In the kingdom of Mac browsers, there are two names that rule the land: Safari – with its speed and style; and Firefox – with its flexibility of functionalities. There are other browsers of course, with their loyal users if I may add; but these two share the biggest share of the pie.
Being the native Mac OS X browser, Safari – which should have been a no brainer choice for Mac users – faces a fierce challenge from Firefox – the browser that can be anything you need it to be. Add-ons are Firefox’s ultimate weapon.
But Firefox is not the only browser that can add functionalities using add-ons. The Safari browser also has plugins to expand its ability. While there are far less Safari browser plugins than there are for Firefox, not everybody needs everything.
So for anybody who are still deciding which one of the two should be the main browser, maybe these list of Safari browser plugins can help you choose sides.
1. Glims is on top of my list of all other Safari plugins. It has expanded the search box functionality of Safari plus some other bonuses such as: re-opening closed tabs, automatically re-opening the tabs from the last session and full-screen browsing. It’s been discussed here.
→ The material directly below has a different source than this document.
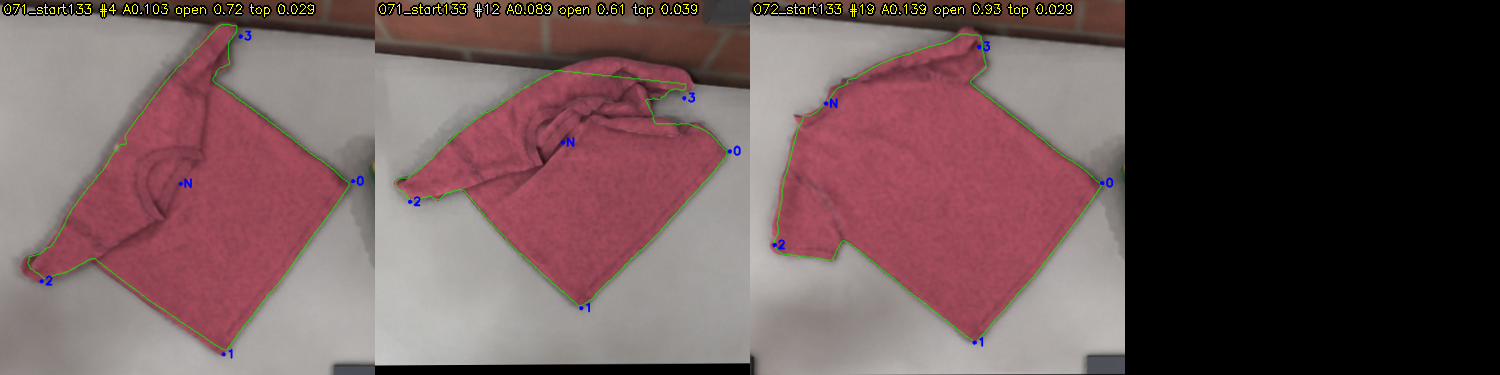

2. SafariStand also adds a few helpful features to Safari such as: Stand Bar (for quick access to bookmarks), history, Stand Search with Spotlight support, an Action Menu, option to restore last workspace, a site alterations preference window with the option to put custom CSS layouts on specific sites, and syntax coloring in viewed source. Go to more detailed explanation here.
Please note that you need to install SIMBL 0.8.2 or later before you can use SafariStand.
3. [NO LONGER WORKS] Inquisitor beautifully extends the functionality of the search bar. It auto-completes your search term, gives you search recommendations and lets you quickly see the results for your specified terms on another sites. If you need to have the powerful searchbar only without additional extra functions choose this one over Glims. Inquisitor also supports IE and Firefox.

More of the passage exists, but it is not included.